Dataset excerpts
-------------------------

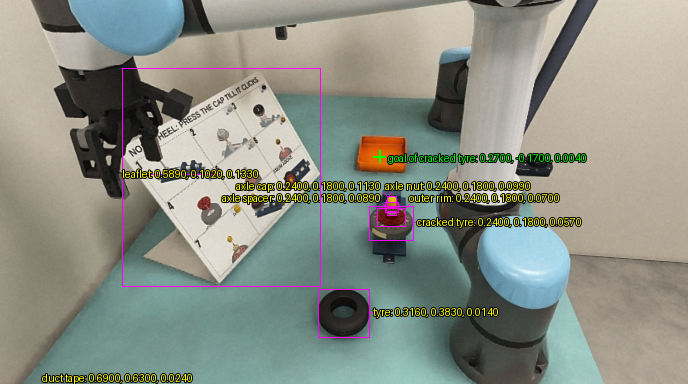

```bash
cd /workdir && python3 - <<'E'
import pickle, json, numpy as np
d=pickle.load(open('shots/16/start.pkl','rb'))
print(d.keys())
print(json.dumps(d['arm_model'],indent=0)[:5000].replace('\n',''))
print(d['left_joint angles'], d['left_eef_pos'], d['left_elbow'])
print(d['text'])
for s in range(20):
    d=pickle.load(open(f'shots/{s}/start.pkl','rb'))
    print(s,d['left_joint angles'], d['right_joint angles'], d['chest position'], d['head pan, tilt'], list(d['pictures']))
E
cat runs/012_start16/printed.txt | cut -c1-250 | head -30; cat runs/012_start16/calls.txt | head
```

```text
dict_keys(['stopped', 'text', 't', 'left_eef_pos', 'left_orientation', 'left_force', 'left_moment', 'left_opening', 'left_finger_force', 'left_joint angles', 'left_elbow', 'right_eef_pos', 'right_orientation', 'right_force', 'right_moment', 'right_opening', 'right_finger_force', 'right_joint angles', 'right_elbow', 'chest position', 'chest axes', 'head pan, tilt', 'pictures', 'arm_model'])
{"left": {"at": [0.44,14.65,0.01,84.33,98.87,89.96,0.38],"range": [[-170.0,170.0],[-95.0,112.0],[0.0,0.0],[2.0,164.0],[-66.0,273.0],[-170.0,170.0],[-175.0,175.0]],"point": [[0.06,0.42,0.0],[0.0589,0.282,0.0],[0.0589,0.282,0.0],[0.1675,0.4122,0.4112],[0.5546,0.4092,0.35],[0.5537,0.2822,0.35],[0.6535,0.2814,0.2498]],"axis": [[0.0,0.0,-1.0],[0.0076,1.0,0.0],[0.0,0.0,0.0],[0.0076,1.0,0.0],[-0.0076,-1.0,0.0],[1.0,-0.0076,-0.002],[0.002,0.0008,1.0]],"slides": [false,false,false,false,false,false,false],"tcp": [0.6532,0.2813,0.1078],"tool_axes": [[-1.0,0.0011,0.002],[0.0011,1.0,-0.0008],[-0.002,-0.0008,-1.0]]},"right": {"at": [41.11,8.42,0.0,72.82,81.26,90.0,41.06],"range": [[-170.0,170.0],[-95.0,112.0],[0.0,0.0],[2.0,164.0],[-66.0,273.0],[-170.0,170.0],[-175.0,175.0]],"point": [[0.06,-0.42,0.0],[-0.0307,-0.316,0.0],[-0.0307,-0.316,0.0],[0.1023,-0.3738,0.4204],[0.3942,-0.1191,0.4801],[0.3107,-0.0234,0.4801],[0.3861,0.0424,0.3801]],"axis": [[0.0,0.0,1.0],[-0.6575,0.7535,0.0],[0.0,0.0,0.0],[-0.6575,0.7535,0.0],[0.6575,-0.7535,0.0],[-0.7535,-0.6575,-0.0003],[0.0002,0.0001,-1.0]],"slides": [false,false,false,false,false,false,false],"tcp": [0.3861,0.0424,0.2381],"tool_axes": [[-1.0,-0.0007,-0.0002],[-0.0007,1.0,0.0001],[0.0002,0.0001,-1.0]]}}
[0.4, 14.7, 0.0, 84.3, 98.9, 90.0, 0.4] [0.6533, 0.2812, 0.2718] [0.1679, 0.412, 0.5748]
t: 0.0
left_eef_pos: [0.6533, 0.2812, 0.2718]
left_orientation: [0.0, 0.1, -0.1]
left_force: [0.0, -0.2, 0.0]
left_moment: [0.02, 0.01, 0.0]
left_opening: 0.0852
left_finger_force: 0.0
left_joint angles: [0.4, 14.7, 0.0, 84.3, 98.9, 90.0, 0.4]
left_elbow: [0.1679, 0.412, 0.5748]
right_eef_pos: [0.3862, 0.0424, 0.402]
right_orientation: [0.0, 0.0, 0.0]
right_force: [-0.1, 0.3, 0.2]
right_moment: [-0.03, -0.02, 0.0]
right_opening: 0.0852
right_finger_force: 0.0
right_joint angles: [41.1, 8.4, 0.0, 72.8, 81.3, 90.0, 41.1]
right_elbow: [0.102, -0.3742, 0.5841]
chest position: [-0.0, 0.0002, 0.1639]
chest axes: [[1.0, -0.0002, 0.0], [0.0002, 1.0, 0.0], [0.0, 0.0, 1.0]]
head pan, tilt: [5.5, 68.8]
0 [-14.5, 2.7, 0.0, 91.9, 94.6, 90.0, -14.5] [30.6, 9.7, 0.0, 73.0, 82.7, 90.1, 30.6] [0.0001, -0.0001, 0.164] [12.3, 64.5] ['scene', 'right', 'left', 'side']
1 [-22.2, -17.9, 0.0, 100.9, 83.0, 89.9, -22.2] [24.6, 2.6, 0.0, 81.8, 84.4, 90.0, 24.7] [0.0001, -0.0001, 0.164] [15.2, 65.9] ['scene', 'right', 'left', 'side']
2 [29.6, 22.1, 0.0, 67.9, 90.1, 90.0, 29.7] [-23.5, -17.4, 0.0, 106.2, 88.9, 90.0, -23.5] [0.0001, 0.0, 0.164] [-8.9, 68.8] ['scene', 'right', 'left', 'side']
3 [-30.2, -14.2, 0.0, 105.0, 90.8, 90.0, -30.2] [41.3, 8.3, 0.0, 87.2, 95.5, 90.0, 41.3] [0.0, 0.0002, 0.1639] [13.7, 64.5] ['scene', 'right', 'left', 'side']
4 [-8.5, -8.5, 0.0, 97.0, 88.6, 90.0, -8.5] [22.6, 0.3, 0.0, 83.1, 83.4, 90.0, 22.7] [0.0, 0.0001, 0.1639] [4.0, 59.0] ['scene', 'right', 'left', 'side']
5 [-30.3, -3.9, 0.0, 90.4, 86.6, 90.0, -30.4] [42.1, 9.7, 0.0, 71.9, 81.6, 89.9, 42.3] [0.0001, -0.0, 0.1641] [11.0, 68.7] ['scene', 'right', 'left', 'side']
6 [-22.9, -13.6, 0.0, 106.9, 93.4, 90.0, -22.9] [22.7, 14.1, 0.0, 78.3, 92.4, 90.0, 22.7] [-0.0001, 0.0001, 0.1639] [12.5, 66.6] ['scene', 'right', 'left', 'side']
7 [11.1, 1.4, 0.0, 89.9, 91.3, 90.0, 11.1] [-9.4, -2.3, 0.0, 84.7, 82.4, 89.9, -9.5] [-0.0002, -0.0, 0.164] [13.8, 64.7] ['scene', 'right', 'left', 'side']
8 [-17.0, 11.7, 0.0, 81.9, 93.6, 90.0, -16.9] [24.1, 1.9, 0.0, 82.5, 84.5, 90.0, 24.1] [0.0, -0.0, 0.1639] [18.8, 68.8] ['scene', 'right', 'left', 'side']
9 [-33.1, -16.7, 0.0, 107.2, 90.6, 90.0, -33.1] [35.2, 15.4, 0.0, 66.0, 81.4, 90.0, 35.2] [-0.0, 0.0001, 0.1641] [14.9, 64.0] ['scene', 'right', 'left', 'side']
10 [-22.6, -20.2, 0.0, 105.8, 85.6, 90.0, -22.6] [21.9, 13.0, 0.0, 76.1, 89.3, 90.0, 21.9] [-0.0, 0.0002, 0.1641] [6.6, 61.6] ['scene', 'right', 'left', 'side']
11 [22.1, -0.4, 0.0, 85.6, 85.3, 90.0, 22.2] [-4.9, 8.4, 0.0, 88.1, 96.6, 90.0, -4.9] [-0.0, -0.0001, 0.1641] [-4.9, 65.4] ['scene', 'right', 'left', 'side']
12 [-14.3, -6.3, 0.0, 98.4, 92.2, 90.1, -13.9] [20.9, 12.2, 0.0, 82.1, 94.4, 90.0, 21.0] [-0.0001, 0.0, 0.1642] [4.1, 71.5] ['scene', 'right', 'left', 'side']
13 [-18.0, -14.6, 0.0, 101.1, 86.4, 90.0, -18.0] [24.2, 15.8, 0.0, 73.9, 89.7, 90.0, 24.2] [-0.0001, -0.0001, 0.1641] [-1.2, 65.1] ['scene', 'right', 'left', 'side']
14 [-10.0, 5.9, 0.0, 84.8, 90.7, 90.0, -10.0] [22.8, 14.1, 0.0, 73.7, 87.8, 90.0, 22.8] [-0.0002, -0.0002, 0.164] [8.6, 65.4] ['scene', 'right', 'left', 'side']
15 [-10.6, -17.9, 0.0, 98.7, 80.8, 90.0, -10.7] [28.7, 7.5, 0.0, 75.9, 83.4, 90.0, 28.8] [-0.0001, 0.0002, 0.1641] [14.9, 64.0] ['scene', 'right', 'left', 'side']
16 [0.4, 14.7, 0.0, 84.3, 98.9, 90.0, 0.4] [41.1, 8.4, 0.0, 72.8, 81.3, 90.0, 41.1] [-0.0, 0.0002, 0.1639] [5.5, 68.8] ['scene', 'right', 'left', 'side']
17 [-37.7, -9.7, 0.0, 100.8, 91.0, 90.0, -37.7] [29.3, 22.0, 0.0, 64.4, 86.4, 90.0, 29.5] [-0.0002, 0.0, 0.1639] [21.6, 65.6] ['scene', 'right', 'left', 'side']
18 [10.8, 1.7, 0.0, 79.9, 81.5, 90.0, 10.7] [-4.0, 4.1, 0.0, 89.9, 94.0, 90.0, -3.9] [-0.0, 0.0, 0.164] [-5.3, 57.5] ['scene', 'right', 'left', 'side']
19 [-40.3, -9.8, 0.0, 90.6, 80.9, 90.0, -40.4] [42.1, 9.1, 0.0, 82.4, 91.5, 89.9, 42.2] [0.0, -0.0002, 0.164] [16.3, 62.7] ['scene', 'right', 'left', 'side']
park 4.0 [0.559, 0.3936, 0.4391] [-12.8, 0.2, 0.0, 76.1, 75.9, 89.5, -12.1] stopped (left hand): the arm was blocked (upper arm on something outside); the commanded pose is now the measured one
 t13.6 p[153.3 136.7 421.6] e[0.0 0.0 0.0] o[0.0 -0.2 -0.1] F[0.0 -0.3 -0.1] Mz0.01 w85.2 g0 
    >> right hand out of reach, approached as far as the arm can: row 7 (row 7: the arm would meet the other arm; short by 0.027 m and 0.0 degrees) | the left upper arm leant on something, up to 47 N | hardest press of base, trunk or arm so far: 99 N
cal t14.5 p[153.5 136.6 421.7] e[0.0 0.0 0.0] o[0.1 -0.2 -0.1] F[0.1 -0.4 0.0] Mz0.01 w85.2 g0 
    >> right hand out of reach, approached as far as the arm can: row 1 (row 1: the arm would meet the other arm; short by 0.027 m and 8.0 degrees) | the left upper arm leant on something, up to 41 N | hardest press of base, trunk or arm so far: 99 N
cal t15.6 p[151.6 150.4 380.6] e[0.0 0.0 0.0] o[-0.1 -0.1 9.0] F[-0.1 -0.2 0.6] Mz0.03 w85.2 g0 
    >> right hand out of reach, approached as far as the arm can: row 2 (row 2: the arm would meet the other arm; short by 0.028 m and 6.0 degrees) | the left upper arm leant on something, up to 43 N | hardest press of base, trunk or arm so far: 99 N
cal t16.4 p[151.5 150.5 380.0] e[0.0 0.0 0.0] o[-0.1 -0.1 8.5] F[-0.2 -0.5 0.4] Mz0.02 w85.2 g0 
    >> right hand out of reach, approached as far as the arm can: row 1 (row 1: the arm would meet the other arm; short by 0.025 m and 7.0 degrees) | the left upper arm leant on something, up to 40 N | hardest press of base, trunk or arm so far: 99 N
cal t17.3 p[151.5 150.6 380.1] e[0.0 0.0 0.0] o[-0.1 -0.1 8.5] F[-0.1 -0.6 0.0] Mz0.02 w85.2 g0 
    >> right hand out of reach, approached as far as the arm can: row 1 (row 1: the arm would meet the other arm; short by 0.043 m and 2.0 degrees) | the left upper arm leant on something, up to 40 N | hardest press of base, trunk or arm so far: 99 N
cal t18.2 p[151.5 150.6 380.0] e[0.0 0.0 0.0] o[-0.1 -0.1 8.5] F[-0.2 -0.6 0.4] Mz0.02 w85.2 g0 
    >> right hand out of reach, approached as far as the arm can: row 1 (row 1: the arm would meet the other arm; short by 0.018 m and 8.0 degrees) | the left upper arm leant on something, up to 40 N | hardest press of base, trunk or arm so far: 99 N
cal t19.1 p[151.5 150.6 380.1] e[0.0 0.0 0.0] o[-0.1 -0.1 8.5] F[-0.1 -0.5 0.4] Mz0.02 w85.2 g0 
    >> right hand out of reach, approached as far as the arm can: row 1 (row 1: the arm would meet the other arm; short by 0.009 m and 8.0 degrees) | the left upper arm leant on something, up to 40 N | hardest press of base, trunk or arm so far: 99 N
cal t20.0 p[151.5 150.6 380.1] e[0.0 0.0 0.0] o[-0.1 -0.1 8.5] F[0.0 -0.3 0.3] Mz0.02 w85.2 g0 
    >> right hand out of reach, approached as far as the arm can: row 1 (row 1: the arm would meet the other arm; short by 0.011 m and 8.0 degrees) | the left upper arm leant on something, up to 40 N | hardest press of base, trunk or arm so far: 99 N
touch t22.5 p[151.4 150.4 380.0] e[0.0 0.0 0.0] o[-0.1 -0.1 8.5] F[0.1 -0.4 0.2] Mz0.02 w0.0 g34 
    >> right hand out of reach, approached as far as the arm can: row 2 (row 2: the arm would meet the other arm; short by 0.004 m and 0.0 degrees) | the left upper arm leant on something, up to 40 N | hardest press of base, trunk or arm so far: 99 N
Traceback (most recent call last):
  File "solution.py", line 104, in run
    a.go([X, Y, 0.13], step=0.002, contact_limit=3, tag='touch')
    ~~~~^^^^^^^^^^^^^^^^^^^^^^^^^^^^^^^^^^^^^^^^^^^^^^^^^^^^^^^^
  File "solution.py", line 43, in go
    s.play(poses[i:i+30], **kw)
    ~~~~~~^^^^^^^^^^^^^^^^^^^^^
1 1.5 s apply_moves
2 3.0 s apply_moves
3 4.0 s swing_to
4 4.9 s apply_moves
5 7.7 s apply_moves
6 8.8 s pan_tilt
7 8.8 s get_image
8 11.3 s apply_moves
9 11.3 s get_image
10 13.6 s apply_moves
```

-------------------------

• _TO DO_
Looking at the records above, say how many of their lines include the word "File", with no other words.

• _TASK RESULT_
2